EU OFFICIALS ON CHILD PROTECTION. European Commission Delegation to Bucharest chief Fokion Fotiadis said on 2 May that the reform of the Romanian child protection system is on the right track, but that reducing the number of children raised in orphanages depends on improving living standards, Mediafax reported. He added that the Romanian government has made the necessary juridical modifications and now also has the money to implement the reform. Fotiadis said the reform should concentrate on reducing the number of children raised in orphanages and prevent any more children being accepted into these institutions. Baroness Nicholson on 2 May said that the Declaration on Children's Rights ratified by Romania has not been successfully applied due to "significant translation errors," adding that the problem of children's rights has to remain a priority for the government and has to be assumed by the entire Romanian society. ("RFE/RL Newsline," 4 May)

RUSSIA
RICHEST 10 PERCENT RECEIVE ONE-THIRD OF INCOME. The wealthiest 10 percent of the population in Russia received 33.3 percent of all incomes in the first quarter of 2001, while the poorest tenth received 2.4 percent of all incomes during the same period, Interfax reported on 3 May. ("RFE/RL Newsline," 4 May)

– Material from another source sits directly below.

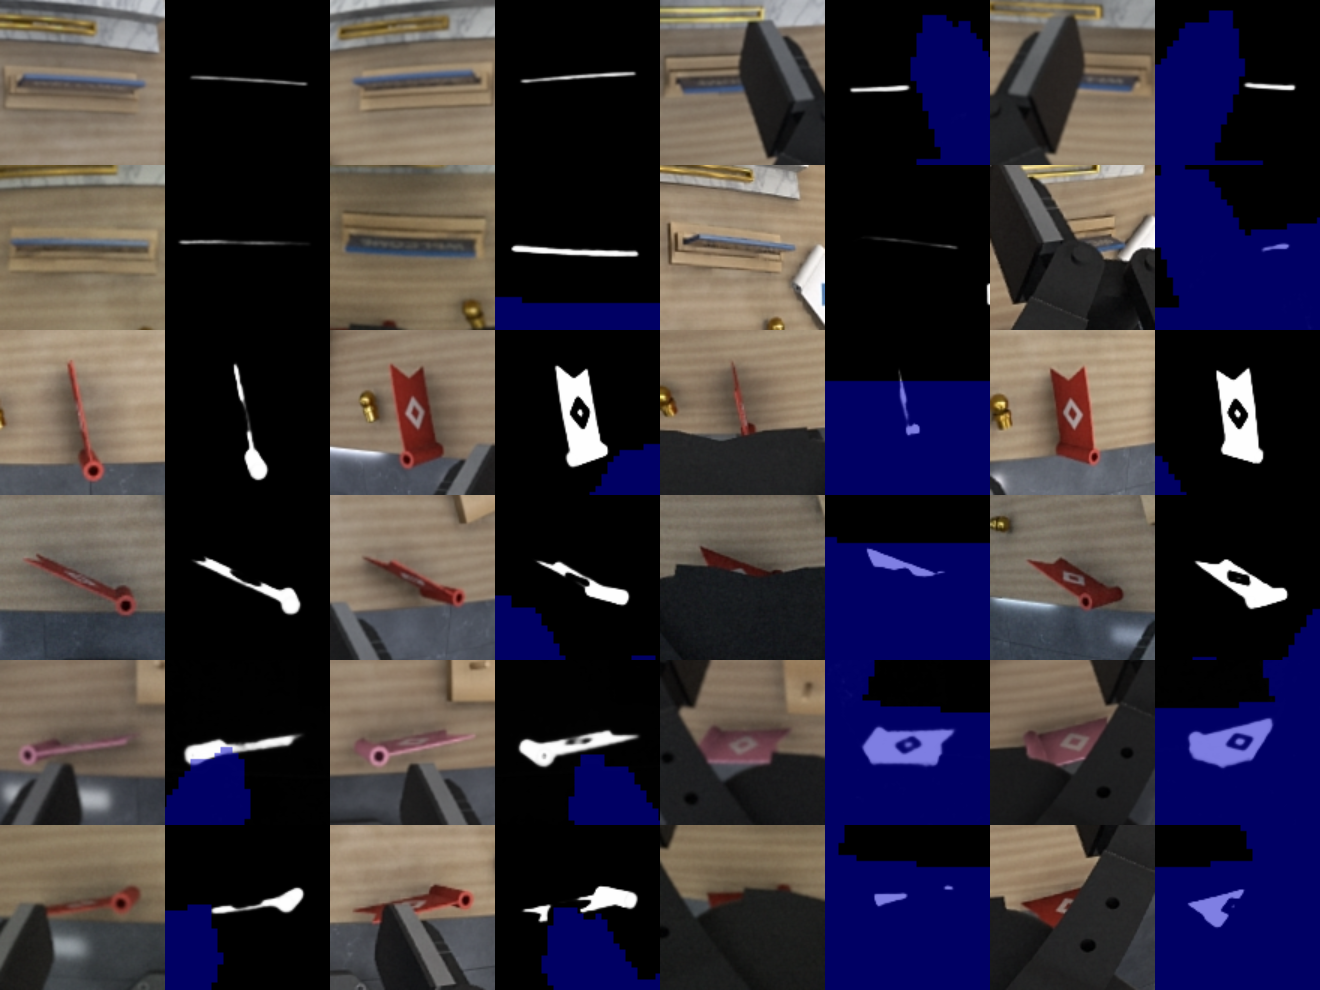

EXPERT SAYS REAL UNEMPLOYMENT AT 10 PERCENT. Economist Tatyana Maleva said on Ekho Moskvy on 2 May that real unemployment in Russia is now approximately 10 percent of the workforce, five times more than the Russian government reports. ("RFE/RL Newsline," 4 May)

EDUCATIONAL REFORMS SEEN HARDENING SOCIAL DIVISIONS. Both declining government support for public education and the rise of private schools and payments for higher education are seriously reducing social mobility in Russia and threatening the country's future, according to an article in "Nezavisimaya gazeta" on 4 May. Graduates of elite private schools overwhelmingly go on to university, the article notes, but fewer than 10 percent of graduates of ordinary public schools do -- despite the fact that surveys show that many of these graduates want to do so. ("RFE/RL Newsline," 7 May)

LOW SALARIES MAY LEAD NUCLEAR SCIENTISTS TO WORK ABROAD. A study prepared by Valentin Tikhonov for the Carnegie Endowment for International Peace that was released this week said that nuclear and missile scientists now earn so little from their regular jobs that they must take part-time positions and that many might consider either selling nuclear materials in their possession to foreign governments or hiring themselves out to those governments, AP reported on 1 May. Such a "brain drain," the study concludes, could lead to the proliferation of nuclear and missile technologies. ("RFE/RL Newsline," 4 May)

ACADEMIC WARNS RUSSIANS AGAINST STUDYING ABROAD. In an interview published in "Trud" on 4 May, Viktor Sadovnichii, the rector of Moscow State University, said that he recommends against Russian students going abroad to study. "Our level of instruction," he said, "is higher," and consequently, students going abroad will simply review materials they've already covered. ("RFE/RL Newsline," 7 May)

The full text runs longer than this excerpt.